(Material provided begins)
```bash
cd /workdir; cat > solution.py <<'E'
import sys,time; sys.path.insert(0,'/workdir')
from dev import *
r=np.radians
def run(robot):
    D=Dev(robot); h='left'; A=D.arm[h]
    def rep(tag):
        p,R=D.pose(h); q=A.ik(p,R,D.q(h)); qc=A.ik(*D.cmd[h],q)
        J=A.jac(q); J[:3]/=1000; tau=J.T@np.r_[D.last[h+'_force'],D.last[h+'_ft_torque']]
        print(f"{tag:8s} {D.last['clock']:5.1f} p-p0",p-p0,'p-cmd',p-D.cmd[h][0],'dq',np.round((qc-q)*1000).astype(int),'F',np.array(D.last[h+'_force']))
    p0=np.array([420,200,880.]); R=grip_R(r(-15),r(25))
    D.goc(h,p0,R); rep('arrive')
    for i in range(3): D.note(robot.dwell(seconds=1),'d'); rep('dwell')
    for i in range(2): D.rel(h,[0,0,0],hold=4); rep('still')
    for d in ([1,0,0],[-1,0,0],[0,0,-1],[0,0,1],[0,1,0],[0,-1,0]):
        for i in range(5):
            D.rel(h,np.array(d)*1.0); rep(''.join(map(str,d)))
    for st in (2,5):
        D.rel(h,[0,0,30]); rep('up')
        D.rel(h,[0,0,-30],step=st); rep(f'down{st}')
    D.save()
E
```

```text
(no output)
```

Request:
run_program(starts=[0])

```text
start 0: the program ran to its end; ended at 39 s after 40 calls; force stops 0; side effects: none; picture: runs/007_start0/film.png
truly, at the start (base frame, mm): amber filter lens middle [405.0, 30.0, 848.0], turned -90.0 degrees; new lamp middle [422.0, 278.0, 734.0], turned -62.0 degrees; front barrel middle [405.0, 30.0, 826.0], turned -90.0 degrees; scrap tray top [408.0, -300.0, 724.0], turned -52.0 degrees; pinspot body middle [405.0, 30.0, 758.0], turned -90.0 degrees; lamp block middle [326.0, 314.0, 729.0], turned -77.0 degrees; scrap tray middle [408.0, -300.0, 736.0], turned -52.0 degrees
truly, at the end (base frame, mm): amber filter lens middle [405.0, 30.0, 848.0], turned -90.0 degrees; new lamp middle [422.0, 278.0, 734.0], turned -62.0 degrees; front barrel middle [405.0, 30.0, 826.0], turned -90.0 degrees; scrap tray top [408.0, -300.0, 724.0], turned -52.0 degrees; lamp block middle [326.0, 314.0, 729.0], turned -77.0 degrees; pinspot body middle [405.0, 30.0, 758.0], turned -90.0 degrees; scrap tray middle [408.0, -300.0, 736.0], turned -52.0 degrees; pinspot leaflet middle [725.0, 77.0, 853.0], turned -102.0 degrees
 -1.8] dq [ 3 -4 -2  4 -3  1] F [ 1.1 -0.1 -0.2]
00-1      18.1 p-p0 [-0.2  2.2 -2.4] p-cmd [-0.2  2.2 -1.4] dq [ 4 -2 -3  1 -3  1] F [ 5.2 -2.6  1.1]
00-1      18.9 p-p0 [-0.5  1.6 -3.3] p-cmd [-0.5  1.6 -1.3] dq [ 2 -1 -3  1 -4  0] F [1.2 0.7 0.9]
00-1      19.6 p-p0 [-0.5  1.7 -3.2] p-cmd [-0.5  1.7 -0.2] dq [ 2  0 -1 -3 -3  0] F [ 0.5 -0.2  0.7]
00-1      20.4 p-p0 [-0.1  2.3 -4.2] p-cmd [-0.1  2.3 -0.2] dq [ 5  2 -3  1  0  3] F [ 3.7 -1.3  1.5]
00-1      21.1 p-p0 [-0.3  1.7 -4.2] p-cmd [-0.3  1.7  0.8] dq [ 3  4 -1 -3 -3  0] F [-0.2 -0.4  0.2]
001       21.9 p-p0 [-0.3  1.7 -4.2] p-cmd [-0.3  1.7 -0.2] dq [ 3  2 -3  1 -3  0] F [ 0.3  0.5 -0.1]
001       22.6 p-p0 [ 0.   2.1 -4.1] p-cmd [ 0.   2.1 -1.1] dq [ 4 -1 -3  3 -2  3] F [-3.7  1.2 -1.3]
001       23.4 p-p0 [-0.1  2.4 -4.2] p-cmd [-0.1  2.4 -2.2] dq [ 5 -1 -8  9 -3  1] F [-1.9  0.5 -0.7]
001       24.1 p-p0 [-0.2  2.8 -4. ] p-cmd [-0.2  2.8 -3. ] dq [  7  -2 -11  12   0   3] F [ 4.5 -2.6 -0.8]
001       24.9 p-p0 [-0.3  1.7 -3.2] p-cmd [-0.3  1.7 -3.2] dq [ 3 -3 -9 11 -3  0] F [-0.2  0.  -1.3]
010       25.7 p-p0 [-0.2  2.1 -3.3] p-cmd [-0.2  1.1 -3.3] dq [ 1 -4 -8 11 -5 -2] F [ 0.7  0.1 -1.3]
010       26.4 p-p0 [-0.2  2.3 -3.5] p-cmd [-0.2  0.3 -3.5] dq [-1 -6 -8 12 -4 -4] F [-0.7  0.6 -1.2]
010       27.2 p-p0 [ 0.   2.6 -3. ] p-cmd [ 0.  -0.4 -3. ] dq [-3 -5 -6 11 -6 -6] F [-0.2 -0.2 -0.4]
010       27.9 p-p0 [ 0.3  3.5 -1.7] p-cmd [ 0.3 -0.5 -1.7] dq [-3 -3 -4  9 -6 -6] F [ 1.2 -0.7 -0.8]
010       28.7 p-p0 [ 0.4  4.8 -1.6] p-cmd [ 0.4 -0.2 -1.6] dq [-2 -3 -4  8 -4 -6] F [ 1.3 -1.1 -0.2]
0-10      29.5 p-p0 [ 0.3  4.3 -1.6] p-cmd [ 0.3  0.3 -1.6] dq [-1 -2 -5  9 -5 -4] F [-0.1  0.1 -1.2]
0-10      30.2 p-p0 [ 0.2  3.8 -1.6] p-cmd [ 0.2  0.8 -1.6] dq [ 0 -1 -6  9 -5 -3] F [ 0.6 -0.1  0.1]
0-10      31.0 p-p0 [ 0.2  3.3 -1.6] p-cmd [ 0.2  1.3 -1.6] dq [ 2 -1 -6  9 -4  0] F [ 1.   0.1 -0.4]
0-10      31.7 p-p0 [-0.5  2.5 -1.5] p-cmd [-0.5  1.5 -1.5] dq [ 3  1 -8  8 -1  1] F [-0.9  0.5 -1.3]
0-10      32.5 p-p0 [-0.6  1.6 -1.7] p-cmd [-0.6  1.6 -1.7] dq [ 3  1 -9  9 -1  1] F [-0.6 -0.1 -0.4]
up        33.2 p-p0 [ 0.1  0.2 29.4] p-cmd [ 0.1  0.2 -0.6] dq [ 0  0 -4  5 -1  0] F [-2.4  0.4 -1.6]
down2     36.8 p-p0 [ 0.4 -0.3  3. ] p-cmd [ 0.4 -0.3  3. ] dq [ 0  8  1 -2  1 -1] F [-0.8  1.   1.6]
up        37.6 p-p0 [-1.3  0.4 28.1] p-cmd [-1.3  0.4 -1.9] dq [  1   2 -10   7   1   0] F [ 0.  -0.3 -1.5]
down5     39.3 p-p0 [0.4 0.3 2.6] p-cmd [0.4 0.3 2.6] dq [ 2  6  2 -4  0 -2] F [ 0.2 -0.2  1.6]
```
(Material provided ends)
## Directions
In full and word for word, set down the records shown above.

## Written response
```bash
cd /workdir; cat > solution.py <<'E'
import sys,time; sys.path.insert(0,'/workdir')
from dev import *
r=np.radians
def run(robot):
    D=Dev(robot); h='left'; A=D.arm[h]
    def rep(tag):
        p,R=D.pose(h); q=A.ik(p,R,D.q(h)); qc=A.ik(*D.cmd[h],q)
        J=A.jac(q); J[:3]/=1000; tau=J.T@np.r_[D.last[h+'_force'],D.last[h+'_ft_torque']]
        print(f"{tag:8s} {D.last['clock']:5.1f} p-p0",p-p0,'p-cmd',p-D.cmd[h][0],'dq',np.round((qc-q)*1000).astype(int),'F',np.array(D.last[h+'_force']))
    p0=np.array([420,200,880.]); R=grip_R(r(-15),r(25))
    D.goc(h,p0,R); rep('arrive')
    for i in range(3): D.note(robot.dwell(seconds=1),'d'); rep('dwell')
    for i in range(2): D.rel(h,[0,0,0],hold=4); rep('still')
    for d in ([1,0,0],[-1,0,0],[0,0,-1],[0,0,1],[0,1,0],[0,-1,0]):
        for i in range(5):
            D.rel(h,np.array(d)*1.0); rep(''.join(map(str,d)))
    for st in (2,5):
        D.rel(h,[0,0,30]); rep('up')
        D.rel(h,[0,0,-30],step=st); rep(f'down{st}')
    D.save()
E
```

```text
(no output)
```

Request:
run_program(starts=[0])

```text
start 0: the program ran to its end; ended at 39 s after 40 calls; force stops 0; side effects: none; picture: runs/007_start0/film.png
truly, at the start (base frame, mm): amber filter lens middle [405.0, 30.0, 848.0], turned -90.0 degrees; new lamp middle [422.0, 278.0, 734.0], turned -62.0 degrees; front barrel middle [405.0, 30.0, 826.0], turned -90.0 degrees; scrap tray top [408.0, -300.0, 724.0], turned -52.0 degrees; pinspot body middle [405.0, 30.0, 758.0], turned -90.0 degrees; lamp block middle [326.0, 314.0, 729.0], turned -77.0 degrees; scrap tray middle [408.0, -300.0, 736.0], turned -52.0 degrees
truly, at the end (base frame, mm): amber filter lens middle [405.0, 30.0, 848.0], turned -90.0 degrees; new lamp middle [422.0, 278.0, 734.0], turned -62.0 degrees; front barrel middle [405.0, 30.0, 826.0], turned -90.0 degrees; scrap tray top [408.0, -300.0, 724.0], turned -52.0 degrees; lamp block middle [326.0, 314.0, 729.0], turned -77.0 degrees; pinspot body middle [405.0, 30.0, 758.0], turned -90.0 degrees; scrap tray middle [408.0, -300.0, 736.0], turned -52.0 degrees; pinspot leaflet middle [725.0, 77.0, 853.0], turned -102.0 degrees
 -1.8] dq [ 3 -4 -2  4 -3  1] F [ 1.1 -0.1 -0.2]
00-1      18.1 p-p0 [-0.2  2.2 -2.4] p-cmd [-0.2  2.2 -1.4] dq [ 4 -2 -3  1 -3  1] F [ 5.2 -2.6  1.1]
00-1      18.9 p-p0 [-0.5  1.6 -3.3] p-cmd [-0.5  1.6 -1.3] dq [ 2 -1 -3  1 -4  0] F [1.2 0.7 0.9]
00-1      19.6 p-p0 [-0.5  1.7 -3.2] p-cmd [-0.5  1.7 -0.2] dq [ 2  0 -1 -3 -3  0] F [ 0.5 -0.2  0.7]
00-1      20.4 p-p0 [-0.1  2.3 -4.2] p-cmd [-0.1  2.3 -0.2] dq [ 5  2 -3  1  0  3] F [ 3.7 -1.3  1.5]
00-1      21.1 p-p0 [-0.3  1.7 -4.2] p-cmd [-0.3  1.7  0.8] dq [ 3  4 -1 -3 -3  0] F [-0.2 -0.4  0.2]
001       21.9 p-p0 [-0.3  1.7 -4.2] p-cmd [-0.3  1.7 -0.2] dq [ 3  2 -3  1 -3  0] F [ 0.3  0.5 -0.1]
001       22.6 p-p0 [ 0.   2.1 -4.1] p-cmd [ 0.   2.1 -1.1] dq [ 4 -1 -3  3 -2  3] F [-3.7  1.2 -1.3]
001       23.4 p-p0 [-0.1  2.4 -4.2] p-cmd [-0.1  2.4 -2.2] dq [ 5 -1 -8  9 -3  1] F [-1.9  0.5 -0.7]
001       24.1 p-p0 [-0.2  2.8 -4. ] p-cmd [-0.2  2.8 -3. ] dq [  7  -2 -11  12   0   3] F [ 4.5 -2.6 -0.8]
001       24.9 p-p0 [-0.3  1.7 -3.2] p-cmd [-0.3  1.7 -3.2] dq [ 3 -3 -9 11 -3  0] F [-0.2  0.  -1.3]
010       25.7 p-p0 [-0.2  2.1 -3.3] p-cmd [-0.2  1.1 -3.3] dq [ 1 -4 -8 11 -5 -2] F [ 0.7  0.1 -1.3]
010       26.4 p-p0 [-0.2  2.3 -3.5] p-cmd [-0.2  0.3 -3.5] dq [-1 -6 -8 12 -4 -4] F [-0.7  0.6 -1.2]
010       27.2 p-p0 [ 0.   2.6 -3. ] p-cmd [ 0.  -0.4 -3. ] dq [-3 -5 -6 11 -6 -6] F [-0.2 -0.2 -0.4]
010       27.9 p-p0 [ 0.3  3.5 -1.7] p-cmd [ 0.3 -0.5 -1.7] dq [-3 -3 -4  9 -6 -6] F [ 1.2 -0.7 -0.8]
010       28.7 p-p0 [ 0.4  4.8 -1.6] p-cmd [ 0.4 -0.2 -1.6] dq [-2 -3 -4  8 -4 -6] F [ 1.3 -1.1 -0.2]
0-10      29.5 p-p0 [ 0.3  4.3 -1.6] p-cmd [ 0.3  0.3 -1.6] dq [-1 -2 -5  9 -5 -4] F [-0.1  0.1 -1.2]
0-10      30.2 p-p0 [ 0.2  3.8 -1.6] p-cmd [ 0.2  0.8 -1.6] dq [ 0 -1 -6  9 -5 -3] F [ 0.6 -0.1  0.1]
0-10      31.0 p-p0 [ 0.2  3.3 -1.6] p-cmd [ 0.2  1.3 -1.6] dq [ 2 -1 -6  9 -4  0] F [ 1.   0.1 -0.4]
0-10      31.7 p-p0 [-0.5  2.5 -1.5] p-cmd [-0.5  1.5 -1.5] dq [ 3  1 -8  8 -1  1] F [-0.9  0.5 -1.3]
0-10      32.5 p-p0 [-0.6  1.6 -1.7] p-cmd [-0.6  1.6 -1.7] dq [ 3  1 -9  9 -1  1] F [-0.6 -0.1 -0.4]
up        33.2 p-p0 [ 0.1  0.2 29.4] p-cmd [ 0.1  0.2 -0.6] dq [ 0  0 -4  5 -1  0] F [-2.4  0.4 -1.6]
down2     36.8 p-p0 [ 0.4 -0.3  3. ] p-cmd [ 0.4 -0.3  3. ] dq [ 0  8  1 -2  1 -1] F [-0.8  1.   1.6]
up        37.6 p-p0 [-1.3  0.4 28.1] p-cmd [-1.3  0.4 -1.9] dq [  1   2 -10   7   1   0] F [ 0.  -0.3 -1.5]
down5     39.3 p-p0 [0.4 0.3 2.6] p-cmd [0.4 0.3 2.6] dq [ 2  6  2 -4  0 -2] F [ 0.2 -0.2  1.6]
```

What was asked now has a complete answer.